Table 2. Mean Blood Pressure (mm Hg): Mean ± Standard Error [View Table]

Table 3 and Table 4 show systolic and diastolic BP, respectively, in the prone and supine position for the first, second, and third measurements. In general, the results mirrored those for mean BP.

Table 3. Systolic Blood Pressure (mm Hg): Mean ± Standard Error [View Table]

Table 4. Diastolic Blood Pressure (mm Hg): Mean ± Standard Error [View Table]

We then compared routine nurse readings with the first readings in prone and supine positions, the highest measurements using our standard protocol. Mean BPs obtained by routine nurse measurements were significantly higher than those in either position using our standard protocol. Moreover, the routine nurse measurements varied more widely than did those obtained using our standard protocol. The standard deviation for the routine mean BP measurements by nurses was 11.4 compared with 6.8 and 8.2 for the first measurements in the prone and supine positions, respectively, with our standard protocol.

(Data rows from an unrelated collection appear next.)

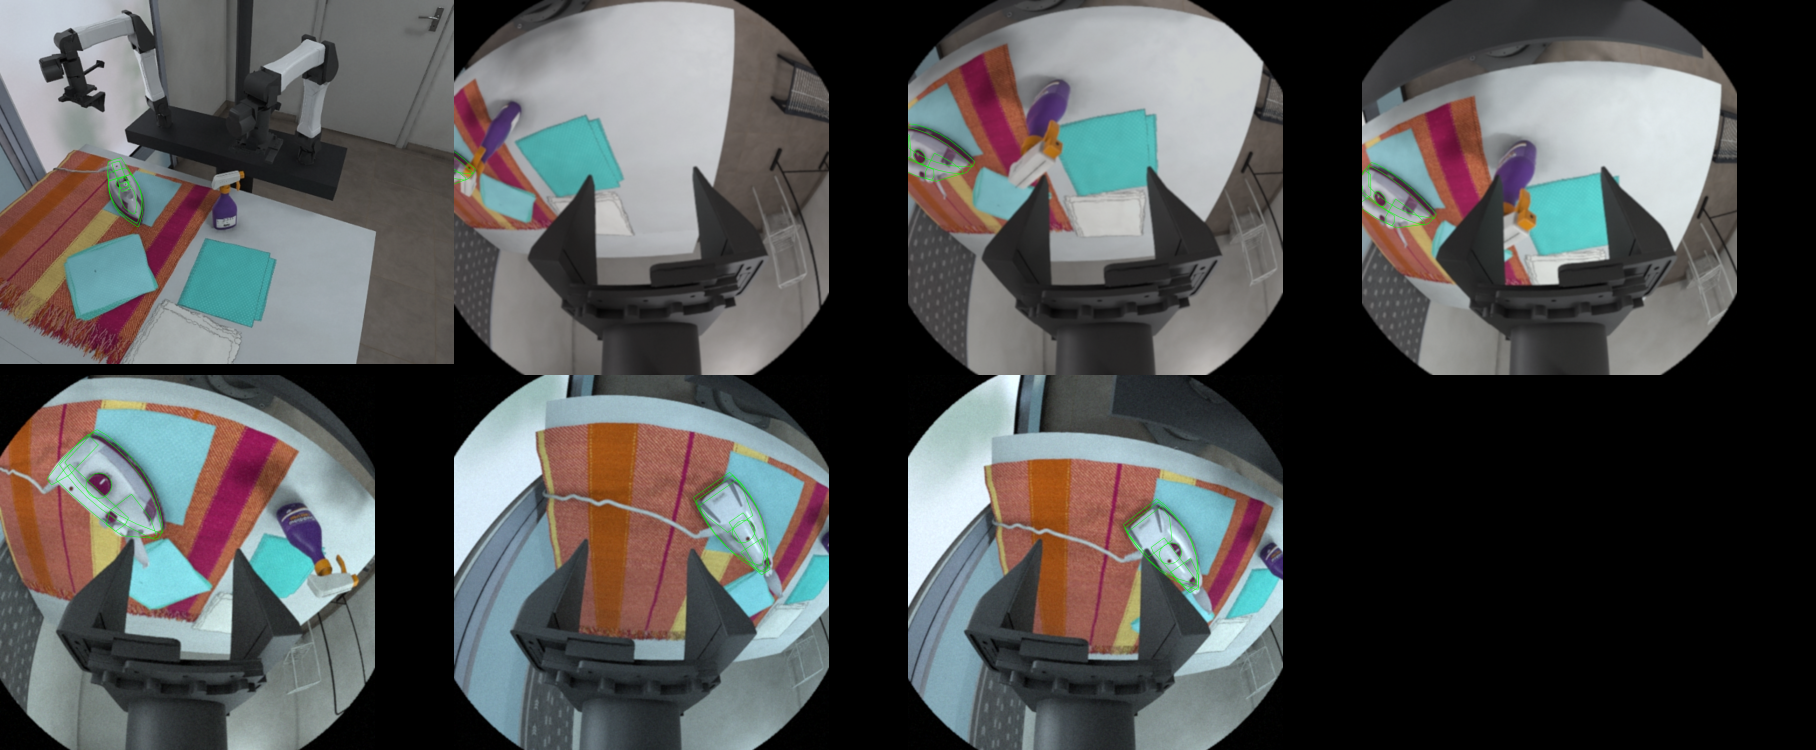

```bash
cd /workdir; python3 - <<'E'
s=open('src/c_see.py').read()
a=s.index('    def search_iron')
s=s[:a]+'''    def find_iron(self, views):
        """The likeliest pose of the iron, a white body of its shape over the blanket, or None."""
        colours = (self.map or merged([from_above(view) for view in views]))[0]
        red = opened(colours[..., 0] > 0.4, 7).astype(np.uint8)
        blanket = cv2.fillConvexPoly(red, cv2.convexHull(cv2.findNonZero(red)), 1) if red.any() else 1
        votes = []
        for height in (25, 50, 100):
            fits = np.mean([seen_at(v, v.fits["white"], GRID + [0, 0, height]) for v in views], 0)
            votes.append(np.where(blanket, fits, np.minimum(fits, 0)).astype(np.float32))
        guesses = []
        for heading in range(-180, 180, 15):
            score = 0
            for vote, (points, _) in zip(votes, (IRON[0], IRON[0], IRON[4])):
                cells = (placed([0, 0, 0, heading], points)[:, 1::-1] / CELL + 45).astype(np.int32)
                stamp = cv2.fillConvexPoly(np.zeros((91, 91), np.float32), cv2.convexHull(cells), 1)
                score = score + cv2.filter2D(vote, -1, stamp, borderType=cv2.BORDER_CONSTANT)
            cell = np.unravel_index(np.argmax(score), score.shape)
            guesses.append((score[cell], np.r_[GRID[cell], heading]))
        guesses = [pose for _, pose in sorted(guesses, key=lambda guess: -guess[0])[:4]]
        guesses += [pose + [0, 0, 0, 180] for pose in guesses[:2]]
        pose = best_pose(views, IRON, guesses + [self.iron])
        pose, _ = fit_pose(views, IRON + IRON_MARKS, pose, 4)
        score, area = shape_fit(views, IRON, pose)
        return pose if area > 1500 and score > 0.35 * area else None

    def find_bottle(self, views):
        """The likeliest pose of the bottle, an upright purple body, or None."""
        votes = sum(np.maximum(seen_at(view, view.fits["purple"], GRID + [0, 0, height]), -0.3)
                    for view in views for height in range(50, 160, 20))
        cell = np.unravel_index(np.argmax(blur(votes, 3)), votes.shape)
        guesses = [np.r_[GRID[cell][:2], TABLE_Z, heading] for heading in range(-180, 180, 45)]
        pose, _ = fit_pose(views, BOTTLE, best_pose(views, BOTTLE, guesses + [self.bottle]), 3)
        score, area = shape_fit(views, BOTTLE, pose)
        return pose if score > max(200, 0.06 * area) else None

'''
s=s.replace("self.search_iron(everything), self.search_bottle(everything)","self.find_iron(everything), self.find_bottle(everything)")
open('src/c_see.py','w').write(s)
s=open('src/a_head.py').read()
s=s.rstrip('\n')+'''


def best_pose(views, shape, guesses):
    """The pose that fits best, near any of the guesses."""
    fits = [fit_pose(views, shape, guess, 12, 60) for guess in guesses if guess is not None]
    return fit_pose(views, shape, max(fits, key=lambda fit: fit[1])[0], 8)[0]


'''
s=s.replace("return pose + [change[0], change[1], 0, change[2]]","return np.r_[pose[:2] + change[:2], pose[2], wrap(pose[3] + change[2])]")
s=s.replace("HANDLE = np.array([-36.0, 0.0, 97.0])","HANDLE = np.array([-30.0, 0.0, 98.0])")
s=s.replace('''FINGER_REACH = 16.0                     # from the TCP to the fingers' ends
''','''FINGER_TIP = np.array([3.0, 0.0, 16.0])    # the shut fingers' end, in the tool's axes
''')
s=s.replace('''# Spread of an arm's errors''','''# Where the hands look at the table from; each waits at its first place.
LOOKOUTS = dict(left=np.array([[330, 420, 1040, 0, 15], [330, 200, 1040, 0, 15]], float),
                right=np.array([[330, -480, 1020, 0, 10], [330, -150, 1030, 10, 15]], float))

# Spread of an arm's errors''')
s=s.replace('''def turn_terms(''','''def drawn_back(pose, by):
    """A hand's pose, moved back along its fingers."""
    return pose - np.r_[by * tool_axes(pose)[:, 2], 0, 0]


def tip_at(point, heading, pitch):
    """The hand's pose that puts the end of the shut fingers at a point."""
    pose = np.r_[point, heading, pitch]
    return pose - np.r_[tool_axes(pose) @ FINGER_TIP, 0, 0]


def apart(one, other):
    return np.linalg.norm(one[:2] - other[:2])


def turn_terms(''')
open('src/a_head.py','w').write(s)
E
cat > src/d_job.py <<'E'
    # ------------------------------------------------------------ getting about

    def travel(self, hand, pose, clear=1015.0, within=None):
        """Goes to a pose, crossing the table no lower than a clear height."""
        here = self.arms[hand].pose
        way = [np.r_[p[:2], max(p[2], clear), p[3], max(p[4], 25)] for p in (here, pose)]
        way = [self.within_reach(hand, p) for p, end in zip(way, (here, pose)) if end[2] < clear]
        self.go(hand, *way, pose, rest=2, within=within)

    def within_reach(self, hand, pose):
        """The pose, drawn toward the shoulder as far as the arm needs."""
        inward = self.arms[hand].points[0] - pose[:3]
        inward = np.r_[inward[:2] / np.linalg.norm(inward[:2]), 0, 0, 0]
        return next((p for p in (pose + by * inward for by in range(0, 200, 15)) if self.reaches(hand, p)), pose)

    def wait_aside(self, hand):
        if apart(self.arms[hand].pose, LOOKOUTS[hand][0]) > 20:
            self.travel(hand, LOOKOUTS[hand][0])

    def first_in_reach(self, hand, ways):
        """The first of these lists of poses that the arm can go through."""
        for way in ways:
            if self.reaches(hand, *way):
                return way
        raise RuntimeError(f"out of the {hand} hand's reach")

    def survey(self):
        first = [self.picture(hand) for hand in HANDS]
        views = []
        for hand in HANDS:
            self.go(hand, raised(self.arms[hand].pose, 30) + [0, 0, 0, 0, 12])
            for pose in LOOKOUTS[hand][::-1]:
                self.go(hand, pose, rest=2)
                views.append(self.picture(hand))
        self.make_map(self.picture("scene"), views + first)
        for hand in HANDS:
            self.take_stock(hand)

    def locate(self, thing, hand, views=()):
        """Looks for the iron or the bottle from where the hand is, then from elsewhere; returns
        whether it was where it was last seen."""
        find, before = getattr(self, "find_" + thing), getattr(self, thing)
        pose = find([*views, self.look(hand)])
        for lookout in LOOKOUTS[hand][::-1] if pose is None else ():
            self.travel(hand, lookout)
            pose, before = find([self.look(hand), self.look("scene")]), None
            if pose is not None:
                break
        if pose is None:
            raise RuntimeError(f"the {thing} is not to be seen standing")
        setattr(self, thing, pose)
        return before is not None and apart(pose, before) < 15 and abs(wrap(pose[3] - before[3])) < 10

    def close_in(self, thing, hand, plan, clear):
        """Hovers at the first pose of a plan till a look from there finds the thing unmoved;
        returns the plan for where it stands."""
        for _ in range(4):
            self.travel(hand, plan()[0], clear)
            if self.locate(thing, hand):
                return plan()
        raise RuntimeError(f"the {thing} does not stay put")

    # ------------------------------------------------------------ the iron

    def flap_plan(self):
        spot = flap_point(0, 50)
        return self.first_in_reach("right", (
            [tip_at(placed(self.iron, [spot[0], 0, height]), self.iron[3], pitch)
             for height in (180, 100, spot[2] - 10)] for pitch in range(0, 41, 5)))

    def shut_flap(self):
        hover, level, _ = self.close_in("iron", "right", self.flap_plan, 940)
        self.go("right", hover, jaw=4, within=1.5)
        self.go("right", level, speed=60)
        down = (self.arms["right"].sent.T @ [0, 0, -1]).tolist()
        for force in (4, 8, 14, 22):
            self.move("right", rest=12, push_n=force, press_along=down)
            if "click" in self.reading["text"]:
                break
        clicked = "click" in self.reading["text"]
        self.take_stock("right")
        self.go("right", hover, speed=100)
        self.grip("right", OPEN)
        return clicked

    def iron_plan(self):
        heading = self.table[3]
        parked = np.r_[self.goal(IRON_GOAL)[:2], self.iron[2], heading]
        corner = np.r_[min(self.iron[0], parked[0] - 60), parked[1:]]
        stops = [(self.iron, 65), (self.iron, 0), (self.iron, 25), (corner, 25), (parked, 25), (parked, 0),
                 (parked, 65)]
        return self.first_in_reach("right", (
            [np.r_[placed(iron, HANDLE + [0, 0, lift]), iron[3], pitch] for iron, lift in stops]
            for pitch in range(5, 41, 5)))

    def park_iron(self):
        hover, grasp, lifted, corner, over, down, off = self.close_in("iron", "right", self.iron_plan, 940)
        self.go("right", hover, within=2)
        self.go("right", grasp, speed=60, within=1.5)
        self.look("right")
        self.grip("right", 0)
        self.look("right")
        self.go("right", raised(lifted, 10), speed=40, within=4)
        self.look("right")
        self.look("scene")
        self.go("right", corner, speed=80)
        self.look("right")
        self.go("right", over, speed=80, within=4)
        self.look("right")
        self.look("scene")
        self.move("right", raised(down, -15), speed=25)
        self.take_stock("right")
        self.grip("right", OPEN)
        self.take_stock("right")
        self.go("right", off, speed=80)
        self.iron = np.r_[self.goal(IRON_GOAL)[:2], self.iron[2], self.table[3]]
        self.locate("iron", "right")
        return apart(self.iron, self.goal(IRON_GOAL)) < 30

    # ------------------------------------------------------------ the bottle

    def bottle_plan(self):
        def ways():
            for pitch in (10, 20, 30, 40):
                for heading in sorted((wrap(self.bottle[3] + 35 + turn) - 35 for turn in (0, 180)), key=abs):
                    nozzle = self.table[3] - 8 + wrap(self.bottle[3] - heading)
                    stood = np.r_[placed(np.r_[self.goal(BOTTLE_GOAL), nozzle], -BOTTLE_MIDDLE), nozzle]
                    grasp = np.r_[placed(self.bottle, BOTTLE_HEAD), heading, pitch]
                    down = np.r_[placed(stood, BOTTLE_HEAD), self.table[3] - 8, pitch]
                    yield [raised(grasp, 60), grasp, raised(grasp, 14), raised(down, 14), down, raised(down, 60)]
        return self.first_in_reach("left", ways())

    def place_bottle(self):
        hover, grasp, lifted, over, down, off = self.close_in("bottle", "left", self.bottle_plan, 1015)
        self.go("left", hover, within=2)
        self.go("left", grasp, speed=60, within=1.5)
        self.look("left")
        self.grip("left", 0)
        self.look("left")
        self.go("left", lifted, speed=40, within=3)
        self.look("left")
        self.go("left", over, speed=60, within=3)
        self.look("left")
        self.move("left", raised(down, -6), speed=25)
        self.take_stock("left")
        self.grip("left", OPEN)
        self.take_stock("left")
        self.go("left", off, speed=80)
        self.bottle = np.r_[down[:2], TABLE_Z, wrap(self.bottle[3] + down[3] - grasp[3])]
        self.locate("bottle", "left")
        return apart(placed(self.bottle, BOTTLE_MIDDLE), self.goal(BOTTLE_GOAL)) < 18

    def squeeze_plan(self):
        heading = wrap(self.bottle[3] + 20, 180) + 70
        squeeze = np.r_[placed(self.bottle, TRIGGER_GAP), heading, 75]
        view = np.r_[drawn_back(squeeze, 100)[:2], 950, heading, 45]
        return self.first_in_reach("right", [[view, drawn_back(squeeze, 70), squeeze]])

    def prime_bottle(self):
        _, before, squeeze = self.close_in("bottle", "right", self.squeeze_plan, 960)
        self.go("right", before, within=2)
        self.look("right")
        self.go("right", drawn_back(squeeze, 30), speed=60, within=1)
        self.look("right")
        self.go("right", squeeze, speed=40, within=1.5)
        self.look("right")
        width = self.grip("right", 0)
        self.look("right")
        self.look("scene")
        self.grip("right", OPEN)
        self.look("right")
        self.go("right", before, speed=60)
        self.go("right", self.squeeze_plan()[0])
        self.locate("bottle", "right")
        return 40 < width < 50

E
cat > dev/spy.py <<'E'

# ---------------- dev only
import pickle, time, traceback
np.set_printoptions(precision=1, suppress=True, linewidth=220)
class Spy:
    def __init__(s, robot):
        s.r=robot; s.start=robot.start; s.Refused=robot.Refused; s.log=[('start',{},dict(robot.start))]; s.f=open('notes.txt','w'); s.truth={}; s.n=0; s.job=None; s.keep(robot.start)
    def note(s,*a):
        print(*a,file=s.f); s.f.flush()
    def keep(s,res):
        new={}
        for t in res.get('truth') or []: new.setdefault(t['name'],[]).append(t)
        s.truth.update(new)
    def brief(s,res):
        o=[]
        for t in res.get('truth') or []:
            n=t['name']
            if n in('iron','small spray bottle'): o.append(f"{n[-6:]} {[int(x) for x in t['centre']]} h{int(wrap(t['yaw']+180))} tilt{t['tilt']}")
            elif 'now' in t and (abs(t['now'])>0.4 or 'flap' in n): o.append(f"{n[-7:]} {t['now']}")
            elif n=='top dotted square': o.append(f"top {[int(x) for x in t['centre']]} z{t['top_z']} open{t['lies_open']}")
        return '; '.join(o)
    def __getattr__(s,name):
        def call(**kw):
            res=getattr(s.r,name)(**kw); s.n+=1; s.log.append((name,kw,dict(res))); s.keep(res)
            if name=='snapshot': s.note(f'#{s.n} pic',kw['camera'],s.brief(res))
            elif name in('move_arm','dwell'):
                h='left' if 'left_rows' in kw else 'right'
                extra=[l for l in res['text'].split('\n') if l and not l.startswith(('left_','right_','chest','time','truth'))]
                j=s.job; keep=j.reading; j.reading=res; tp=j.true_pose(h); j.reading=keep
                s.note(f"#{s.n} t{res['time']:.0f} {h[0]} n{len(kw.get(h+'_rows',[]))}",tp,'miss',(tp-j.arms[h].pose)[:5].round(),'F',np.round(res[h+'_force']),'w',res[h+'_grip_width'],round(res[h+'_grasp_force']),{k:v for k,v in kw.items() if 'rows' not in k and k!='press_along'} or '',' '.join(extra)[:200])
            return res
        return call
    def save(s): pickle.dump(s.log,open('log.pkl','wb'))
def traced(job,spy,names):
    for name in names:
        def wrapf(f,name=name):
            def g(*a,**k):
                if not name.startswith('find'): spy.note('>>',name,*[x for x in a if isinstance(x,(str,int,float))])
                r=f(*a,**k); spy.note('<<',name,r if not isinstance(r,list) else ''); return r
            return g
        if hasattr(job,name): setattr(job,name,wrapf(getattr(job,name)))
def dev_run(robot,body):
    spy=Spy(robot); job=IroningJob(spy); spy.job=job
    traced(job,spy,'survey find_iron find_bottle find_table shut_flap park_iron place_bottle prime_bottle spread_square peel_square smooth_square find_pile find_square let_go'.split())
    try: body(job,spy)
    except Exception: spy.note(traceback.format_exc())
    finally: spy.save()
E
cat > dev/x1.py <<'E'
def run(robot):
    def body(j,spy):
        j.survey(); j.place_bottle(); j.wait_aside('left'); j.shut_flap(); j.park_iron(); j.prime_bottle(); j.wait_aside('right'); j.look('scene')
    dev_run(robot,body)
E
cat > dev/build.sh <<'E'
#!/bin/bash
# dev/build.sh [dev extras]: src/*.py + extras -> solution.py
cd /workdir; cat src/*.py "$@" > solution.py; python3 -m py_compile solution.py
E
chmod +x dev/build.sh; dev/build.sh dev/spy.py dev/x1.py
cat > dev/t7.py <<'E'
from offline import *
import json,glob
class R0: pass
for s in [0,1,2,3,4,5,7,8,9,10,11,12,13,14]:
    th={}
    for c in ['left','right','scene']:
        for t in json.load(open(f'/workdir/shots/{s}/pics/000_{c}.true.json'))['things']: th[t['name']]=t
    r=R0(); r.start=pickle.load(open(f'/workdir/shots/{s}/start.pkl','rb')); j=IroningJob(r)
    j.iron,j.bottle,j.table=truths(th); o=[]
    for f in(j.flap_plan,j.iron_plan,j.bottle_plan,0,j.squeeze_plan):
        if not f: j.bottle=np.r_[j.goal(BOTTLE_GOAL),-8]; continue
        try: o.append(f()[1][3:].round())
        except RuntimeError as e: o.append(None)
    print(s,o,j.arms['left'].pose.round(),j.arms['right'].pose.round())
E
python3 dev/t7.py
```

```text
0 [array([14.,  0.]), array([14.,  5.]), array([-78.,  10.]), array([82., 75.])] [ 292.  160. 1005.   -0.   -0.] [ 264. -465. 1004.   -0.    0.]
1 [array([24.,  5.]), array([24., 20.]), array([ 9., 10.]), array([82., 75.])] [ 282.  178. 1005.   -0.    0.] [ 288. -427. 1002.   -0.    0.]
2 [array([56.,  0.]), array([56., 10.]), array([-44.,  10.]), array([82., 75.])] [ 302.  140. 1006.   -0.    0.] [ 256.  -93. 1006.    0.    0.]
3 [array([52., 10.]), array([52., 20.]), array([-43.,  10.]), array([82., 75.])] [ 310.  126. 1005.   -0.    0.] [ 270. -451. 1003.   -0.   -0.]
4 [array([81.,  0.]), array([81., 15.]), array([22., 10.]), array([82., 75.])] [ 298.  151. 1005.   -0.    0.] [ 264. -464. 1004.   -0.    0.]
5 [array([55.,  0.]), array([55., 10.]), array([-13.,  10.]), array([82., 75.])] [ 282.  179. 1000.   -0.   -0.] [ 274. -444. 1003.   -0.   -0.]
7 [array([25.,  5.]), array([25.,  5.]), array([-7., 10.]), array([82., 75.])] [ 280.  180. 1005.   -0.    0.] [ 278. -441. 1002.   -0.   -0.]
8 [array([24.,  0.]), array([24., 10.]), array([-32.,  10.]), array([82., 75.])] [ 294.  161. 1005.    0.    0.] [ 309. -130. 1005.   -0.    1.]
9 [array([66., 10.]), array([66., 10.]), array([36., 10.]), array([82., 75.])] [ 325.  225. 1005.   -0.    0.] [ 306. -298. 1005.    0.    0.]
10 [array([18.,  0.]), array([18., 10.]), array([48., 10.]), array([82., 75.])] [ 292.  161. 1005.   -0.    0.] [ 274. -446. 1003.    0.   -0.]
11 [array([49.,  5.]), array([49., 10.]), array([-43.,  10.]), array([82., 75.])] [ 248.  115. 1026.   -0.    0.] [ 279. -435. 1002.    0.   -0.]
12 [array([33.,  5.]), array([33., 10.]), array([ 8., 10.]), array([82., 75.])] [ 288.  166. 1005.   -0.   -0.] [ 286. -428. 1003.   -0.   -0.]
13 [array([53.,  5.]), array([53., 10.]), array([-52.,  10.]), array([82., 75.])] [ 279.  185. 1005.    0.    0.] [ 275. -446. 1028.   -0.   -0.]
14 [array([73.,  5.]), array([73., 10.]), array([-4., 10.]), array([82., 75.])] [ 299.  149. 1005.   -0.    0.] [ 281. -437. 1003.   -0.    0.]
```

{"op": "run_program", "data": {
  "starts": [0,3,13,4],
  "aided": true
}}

We then compared our results with those published by Tan,¹² who used the Dianamap oscillometer to study BPs in low birth weight infants in the first 10 weeks of life. Tan studied infants with birth weights <1500 g, whereas we included babies with birth weights of <2500 g (range, 901 to 2423 g). The mean birth weight in our study was 1652 ± 386 g, compared with 1221 ± 171 g in Tan's study. Figure 1 shows a scattergram of the first mean BP readings in the supine position by our standard protocol (the highest measurement we obtained) compared with data of Tan.¹²

DISCUSSION

Our data also confirms earlier reports by Park and Menard¹³ that BPs tend to decrease with repeated measurements. The first BP measurements were significantly higher than the second or third, but these differences were of small magnitude. Findings such as this have led some to the suggestion that the average of two or three readings be used for BP measurements in children. However, we believe that these differences, although statistically significant, are not of clinical relevance. We propose that a single measurement obtained after a restful state has been assured after cuff application would be practical for routine newborn care and be more representative of basal BP than that obtained immediately after cuff application. It must also be emphasized that selecting an appropriate-sized cuff remains a key requirement for any indirect method for BP measurement.

In conclusion, we suggest that normative data in convalescing low birth weight infants should be generated using a protocol like this one, which emphasizes a rest period after cuff application. We have demonstrated that this protocol results in lower BPs with less variance. We believe that measurements thus obtained are more representative of true resting BPs in these infants.